Не пойму что-то, – сказал Натти.
– Суд оправдал вас, с вас снято обвинение в том, что вы оскорбили и ударили мистера Дулитла.
Нет, нет, я не отрекаюсь, я малость тряхнул его за плечи, признался Натти чистосердечно, и я…
Вы оправданы, перебил его судья, и говорить об этом больше нечего.
Лицо старика вдруг осветилось радостью, когда он наконец понял, в чем дело. Быстро надев шапку, он откинул барьер, отделявший его от всех остальных, и сказал прочувствованно:
– Ну, судья Темпл, должен признать, суд обошелся со мной не так уж сурово, как я того опасался. Да благословит вас бог за вашу доброту ко мне!
Но жезл констебля загородил ему дорогу, мистер Липпет шепнул на ухо своему подзащитному несколько слов, и старый охотник сел на прежнее место, снова снял шапку и пригладил свои редкие седые волосы; на лице у него были написаны уныние и покорность.
– Господин прокурор, огласите следующее обвинение, – сказал судья Темпл, делая вид, что озабоченно просматривает какие-то бумаги.
Мистер Вандерскол принял все меры к тому, чтобы ни единое слово в документе, который он зачитывал вслух, не пропало для слушателей. Подсудимый обвинялся в том, что он с оружием в руках оказал сопротивление официальному лицу, явившемуся к нему с обыском.

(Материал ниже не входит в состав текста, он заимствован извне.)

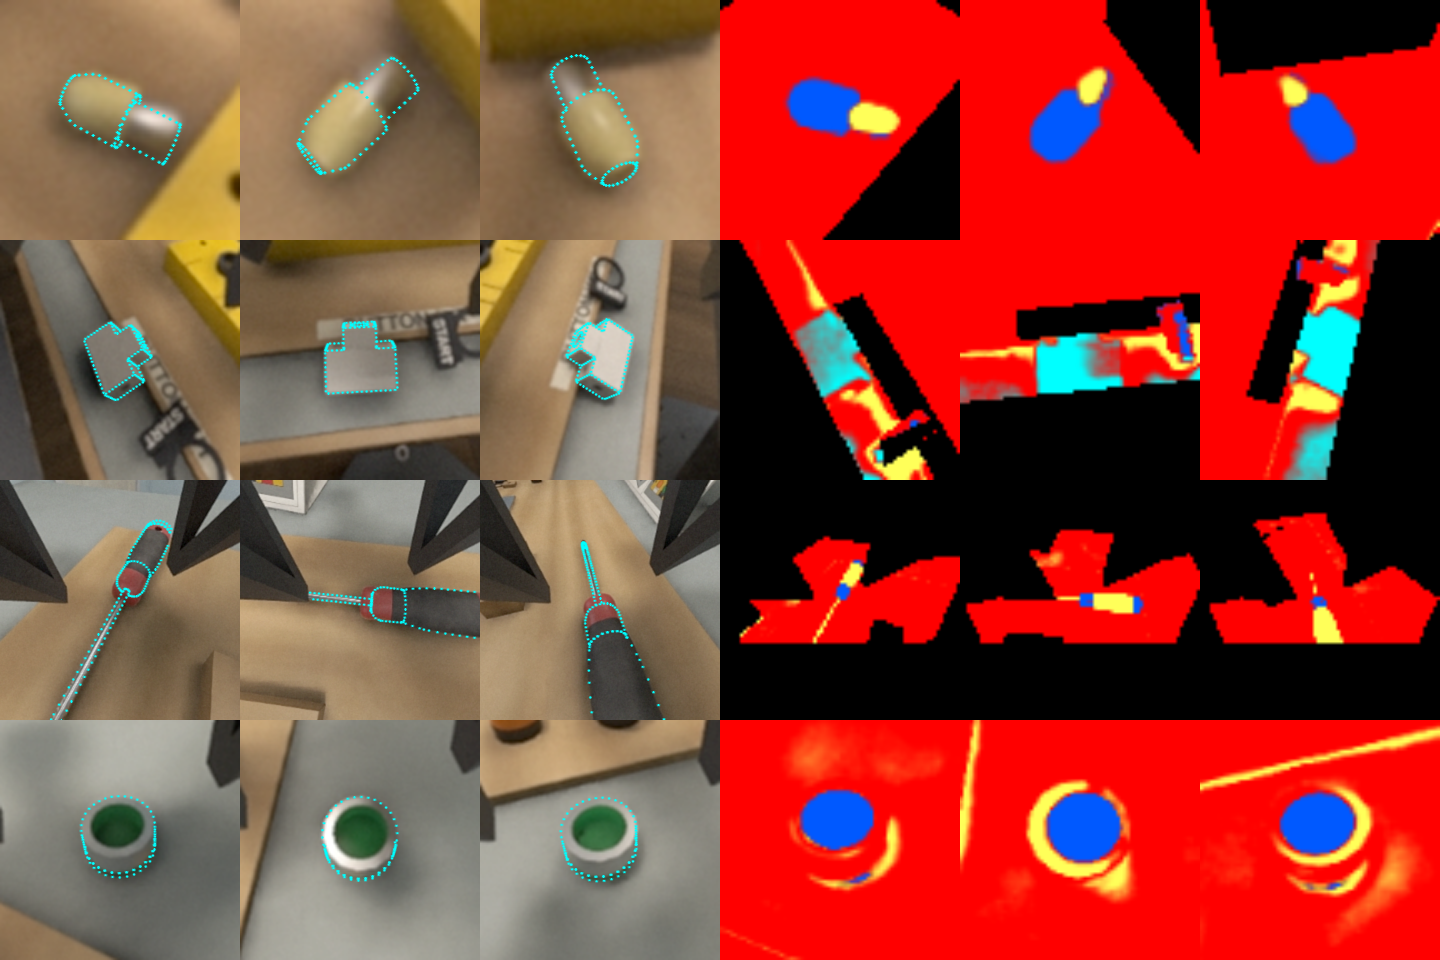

В обвинительном акте, составленном на путаном судейском языке, с многократным повторением перечня оружия, особенно подчеркивалось, что Натти грозил магистрату охотничьим ружьем. Это и в самом деле являлось более серьезным преступлением, чем оскорбление действием. Интерес зрителей заметно возрос. Обвиняемого вновь по всем правилам "привлекли к суду", вновь потребовали ответа, виновен он или нет, и мистер Липпет попытался шепотом подсказать ему, как нужно говорить. Но некоторые выражения, стоявшие в обвинительном акте, задели за живое старого охотника, и он, забыв всякую осторожность, воскликнул:
– Все это бессовестная ложь, я не хотел проливать ничьей крови! Даже разбойники-ирокезы не осмелятся сказать мне в лицо, что я когда-либо жаждал человеческой крови. Я сражался как солдат, повинуясь богу и командиру, но я никогда не спускал курка ни на кого, кроме как на воина в открытом бою. Никто не скажет, что я хоть раз напал на спящего врага. Некоторые, я вижу, думают, что мы здесь в лесах совсем безбожники и что совести у нас нет!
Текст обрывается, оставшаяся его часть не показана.